Youn earned enormous praise from fans, including President Moon Jae-in, as the first Korean and second Asian actress to take the trophy. In Minari, she played "Sunja," a foul-mouthed granny who migrated to the United States to help her daughter and family settle in rural Arkansas.
"I really hate the word 'best.' Everyone says that being the No. 1 and the best is nice, but why can't we be the nicest somewhere in the middle?," the actress with a greedless face asked South Korean reporters at a press conference held in Los Angeles on April 27 after the 93rd Academy Awards
Minari, which means water celery in Korean, is a commonly found edible plant in the wetlands of East Asia. It has the ability to disperse its kind very quickly and wide with roots planted anywhere there's moisture. The water celery is also used as the main and versatile ingredients of many traditional dishes in South Korea, China and Japan.
The pertinacious plant resembles the career of Youn who took her first step into the acting industry as a drama actress in 1966. "I started acting not because I was comfortable with it or because I liked it. I started acting because I was desperate. I had to make a living," she said.
Through some 100 films and drama series, she often portrayed characters which other actresses wouldn't take because such roles did not quite fit into stereotypes of the South Korean women who are obedient housewives and good mothers. Picking the wrong character could ruin the image of an actress.

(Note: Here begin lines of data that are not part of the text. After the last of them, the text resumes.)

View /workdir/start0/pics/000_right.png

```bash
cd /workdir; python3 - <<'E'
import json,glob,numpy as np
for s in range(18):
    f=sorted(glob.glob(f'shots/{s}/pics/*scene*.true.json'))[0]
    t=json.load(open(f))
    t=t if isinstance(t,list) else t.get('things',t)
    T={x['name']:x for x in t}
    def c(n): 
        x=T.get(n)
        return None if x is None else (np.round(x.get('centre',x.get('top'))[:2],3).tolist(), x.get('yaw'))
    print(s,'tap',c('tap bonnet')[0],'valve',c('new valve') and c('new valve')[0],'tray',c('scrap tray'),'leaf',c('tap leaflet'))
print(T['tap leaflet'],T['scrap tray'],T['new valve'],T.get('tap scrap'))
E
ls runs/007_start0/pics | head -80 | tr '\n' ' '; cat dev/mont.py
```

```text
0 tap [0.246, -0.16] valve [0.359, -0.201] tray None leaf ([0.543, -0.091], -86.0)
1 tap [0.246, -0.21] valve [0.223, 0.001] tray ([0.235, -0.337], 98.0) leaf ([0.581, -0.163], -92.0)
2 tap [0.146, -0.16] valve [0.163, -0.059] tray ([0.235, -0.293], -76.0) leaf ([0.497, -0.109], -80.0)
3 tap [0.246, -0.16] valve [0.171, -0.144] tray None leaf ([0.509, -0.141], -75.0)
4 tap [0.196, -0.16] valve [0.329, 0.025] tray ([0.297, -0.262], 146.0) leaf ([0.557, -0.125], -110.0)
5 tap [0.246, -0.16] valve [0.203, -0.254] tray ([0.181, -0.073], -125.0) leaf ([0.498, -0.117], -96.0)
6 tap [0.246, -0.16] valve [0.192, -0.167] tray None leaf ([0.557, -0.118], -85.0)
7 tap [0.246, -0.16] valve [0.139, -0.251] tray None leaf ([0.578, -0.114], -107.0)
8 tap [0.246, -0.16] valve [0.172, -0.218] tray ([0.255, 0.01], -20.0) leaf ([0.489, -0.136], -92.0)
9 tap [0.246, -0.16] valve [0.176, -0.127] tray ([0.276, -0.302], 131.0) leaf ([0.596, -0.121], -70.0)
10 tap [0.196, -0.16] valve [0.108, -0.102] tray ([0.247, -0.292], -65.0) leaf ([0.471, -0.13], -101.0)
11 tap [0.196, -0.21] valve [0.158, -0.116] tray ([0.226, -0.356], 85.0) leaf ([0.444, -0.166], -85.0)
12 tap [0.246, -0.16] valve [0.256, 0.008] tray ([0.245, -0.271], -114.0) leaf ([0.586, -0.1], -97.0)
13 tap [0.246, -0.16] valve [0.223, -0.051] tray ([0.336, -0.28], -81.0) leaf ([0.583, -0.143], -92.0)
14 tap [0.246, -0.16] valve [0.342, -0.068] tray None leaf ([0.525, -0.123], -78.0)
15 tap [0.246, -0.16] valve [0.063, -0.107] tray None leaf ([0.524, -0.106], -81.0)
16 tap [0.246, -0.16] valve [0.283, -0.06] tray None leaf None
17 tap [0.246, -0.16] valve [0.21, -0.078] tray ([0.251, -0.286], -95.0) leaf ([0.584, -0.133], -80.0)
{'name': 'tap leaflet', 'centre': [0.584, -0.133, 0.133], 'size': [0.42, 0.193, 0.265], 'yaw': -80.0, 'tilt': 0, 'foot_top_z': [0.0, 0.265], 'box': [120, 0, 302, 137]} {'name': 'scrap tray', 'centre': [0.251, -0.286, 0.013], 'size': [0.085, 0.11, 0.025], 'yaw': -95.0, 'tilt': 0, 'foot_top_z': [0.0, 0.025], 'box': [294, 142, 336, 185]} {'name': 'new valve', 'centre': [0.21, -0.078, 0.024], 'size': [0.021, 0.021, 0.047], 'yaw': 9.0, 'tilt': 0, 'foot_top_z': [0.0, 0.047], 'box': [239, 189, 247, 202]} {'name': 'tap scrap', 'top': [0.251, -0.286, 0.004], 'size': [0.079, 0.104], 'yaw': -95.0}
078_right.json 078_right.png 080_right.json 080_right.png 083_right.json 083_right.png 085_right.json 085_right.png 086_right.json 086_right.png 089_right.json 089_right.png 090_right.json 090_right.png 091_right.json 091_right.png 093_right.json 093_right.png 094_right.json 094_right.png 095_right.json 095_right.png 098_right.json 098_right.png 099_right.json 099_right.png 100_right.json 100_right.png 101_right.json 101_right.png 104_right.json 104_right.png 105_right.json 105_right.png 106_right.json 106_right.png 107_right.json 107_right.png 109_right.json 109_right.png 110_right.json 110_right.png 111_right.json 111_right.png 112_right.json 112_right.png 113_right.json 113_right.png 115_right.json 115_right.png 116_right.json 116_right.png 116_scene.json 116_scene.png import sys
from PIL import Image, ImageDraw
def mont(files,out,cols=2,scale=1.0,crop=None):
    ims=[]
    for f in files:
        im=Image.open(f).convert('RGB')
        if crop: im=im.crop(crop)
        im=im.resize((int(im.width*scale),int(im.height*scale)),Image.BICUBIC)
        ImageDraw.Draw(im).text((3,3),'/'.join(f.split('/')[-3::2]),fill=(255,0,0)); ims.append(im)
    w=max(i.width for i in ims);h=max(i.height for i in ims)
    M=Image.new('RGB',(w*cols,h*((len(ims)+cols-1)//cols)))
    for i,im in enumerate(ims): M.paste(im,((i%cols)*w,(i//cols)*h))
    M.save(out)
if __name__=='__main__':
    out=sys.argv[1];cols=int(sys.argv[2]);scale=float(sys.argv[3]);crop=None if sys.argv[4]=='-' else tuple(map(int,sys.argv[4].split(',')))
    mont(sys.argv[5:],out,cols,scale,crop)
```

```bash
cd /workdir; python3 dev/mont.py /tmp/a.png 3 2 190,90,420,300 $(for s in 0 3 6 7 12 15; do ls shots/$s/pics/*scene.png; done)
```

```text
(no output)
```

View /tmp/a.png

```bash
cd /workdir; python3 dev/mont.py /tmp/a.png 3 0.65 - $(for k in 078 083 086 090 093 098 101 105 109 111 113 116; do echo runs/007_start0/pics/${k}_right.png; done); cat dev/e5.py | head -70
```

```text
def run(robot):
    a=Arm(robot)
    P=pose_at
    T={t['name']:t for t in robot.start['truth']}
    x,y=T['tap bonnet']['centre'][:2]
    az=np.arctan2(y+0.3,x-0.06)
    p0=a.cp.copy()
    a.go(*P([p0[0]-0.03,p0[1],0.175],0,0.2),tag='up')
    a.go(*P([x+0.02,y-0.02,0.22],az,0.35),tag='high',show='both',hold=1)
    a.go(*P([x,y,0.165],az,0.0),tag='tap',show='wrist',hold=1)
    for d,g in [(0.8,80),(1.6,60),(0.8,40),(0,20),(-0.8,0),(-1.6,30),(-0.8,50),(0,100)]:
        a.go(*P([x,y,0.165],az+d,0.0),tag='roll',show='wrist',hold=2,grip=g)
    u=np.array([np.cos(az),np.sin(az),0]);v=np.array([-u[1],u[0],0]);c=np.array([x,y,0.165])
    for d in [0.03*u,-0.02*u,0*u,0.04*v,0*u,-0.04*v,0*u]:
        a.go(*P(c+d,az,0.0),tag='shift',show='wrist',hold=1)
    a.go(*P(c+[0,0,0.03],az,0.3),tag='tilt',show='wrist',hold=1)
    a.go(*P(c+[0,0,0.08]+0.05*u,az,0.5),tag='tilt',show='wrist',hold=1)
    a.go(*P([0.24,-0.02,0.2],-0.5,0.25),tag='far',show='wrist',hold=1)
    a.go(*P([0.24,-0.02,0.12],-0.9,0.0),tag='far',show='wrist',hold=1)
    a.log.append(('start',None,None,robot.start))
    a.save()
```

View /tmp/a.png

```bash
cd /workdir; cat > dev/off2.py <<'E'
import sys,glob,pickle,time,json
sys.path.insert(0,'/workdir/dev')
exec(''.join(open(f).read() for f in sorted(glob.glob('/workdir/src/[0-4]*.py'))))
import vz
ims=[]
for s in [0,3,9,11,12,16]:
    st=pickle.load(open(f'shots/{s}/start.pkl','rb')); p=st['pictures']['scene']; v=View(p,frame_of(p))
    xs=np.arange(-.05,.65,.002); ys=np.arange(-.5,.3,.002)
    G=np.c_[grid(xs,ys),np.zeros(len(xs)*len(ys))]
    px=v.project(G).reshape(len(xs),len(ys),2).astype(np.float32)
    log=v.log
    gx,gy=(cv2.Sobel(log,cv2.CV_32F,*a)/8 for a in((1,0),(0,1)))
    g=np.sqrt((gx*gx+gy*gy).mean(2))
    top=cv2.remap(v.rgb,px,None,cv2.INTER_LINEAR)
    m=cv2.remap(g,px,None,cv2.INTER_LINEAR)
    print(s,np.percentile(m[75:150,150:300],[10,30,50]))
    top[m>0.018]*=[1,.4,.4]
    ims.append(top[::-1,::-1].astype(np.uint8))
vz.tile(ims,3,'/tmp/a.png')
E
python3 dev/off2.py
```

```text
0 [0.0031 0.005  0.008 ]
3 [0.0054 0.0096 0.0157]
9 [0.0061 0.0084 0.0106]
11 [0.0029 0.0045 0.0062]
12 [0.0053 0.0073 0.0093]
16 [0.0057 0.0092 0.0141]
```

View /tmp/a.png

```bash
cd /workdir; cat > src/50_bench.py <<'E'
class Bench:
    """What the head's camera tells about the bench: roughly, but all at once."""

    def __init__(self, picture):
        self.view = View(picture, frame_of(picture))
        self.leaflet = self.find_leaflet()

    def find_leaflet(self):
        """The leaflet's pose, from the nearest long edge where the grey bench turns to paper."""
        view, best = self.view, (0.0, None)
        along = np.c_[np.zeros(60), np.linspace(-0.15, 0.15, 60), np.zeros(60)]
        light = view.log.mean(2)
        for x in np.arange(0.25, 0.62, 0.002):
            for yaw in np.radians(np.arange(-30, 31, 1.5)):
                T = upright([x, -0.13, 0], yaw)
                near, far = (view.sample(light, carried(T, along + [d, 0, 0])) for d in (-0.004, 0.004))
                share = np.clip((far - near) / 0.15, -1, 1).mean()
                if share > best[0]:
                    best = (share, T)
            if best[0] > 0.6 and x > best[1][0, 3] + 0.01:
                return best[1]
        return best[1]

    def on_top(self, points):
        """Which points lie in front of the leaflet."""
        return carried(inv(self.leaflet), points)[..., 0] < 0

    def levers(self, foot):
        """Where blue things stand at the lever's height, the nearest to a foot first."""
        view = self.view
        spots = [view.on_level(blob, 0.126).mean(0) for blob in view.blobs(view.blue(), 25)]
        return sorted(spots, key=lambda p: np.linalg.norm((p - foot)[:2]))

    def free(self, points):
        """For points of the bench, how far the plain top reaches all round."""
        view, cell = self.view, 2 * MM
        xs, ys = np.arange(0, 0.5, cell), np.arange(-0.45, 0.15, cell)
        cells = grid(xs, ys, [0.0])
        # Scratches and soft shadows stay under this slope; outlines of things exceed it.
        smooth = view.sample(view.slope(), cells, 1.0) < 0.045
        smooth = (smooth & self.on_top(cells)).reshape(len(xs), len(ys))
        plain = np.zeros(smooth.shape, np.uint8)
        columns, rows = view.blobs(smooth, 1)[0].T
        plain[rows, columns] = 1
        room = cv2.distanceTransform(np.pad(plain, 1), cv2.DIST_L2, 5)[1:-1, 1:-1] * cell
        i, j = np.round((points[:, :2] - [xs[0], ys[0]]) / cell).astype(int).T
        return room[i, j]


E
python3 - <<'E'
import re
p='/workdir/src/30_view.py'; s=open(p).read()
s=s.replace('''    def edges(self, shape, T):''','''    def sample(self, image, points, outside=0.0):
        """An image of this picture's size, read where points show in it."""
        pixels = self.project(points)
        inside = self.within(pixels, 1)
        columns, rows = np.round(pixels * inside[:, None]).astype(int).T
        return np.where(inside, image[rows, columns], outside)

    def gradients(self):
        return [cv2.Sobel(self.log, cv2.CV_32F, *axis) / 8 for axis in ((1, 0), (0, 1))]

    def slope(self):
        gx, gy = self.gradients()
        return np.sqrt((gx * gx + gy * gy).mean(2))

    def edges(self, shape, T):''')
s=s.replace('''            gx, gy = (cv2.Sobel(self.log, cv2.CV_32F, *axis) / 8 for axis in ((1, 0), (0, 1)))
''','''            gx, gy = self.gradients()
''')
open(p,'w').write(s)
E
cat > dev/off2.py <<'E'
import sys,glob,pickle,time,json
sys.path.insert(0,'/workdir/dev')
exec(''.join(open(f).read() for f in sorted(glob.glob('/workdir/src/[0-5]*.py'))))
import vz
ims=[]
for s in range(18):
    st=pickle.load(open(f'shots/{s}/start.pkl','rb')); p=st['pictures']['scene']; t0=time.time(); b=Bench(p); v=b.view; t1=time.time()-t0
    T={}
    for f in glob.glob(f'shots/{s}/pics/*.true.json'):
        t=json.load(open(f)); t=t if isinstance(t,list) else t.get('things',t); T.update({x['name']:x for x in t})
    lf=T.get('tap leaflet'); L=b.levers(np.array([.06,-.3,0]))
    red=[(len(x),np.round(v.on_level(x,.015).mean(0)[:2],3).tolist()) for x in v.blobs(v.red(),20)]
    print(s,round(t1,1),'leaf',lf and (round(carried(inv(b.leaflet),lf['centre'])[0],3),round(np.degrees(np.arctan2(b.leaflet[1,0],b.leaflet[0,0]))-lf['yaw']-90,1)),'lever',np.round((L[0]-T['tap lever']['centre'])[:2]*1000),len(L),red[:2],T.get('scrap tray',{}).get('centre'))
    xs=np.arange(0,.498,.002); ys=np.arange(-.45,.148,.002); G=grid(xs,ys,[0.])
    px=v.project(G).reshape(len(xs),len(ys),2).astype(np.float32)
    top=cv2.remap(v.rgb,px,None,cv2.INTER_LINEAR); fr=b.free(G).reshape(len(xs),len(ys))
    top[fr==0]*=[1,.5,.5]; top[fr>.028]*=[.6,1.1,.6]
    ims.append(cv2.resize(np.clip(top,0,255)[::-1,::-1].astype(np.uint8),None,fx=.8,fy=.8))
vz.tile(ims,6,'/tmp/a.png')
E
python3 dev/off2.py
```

"I started my acting career by memorizing scripts so that I don't cause any problems for others. Scripts were like the Bible for me. Anyways, I tried hard. I just tried a lot," Youn said.
Youn received the spotlight for her role in the 1971 thriller film "Woman of Fire" where she played a spiteful young housemaid who set out to destroy a family. Her roles in other films include a housewife who became a private escort, an old prostitute who unexpectedly became a "mercy killer," and an ambitious "Chaebol" heiress. Ironically, Youn is among South Korea's iconic actresses who have no match in portraying the role of a typical South Korean mother devoted to her family.
In contrast to the shiny golden trophy that was displayed on the table at the presser with Korean journalists, Youn stressed once again that she does not know if the moment of winning the Oscar trophy is the best in her life or it will bring any changes in the future. "I have no plans for the future. I will just live on as I always do. It's not like I will suddenly turn into Kim Yuh-jung from Youn Yuh-jung just because I won an Oscar."
Her only hope is simple. She wants to keep acting as long as she can. "I don't want to become a public nuisance to anyone. So I think it would be wonderful if I could carry on acting until the point which I don't cause any inconveniences."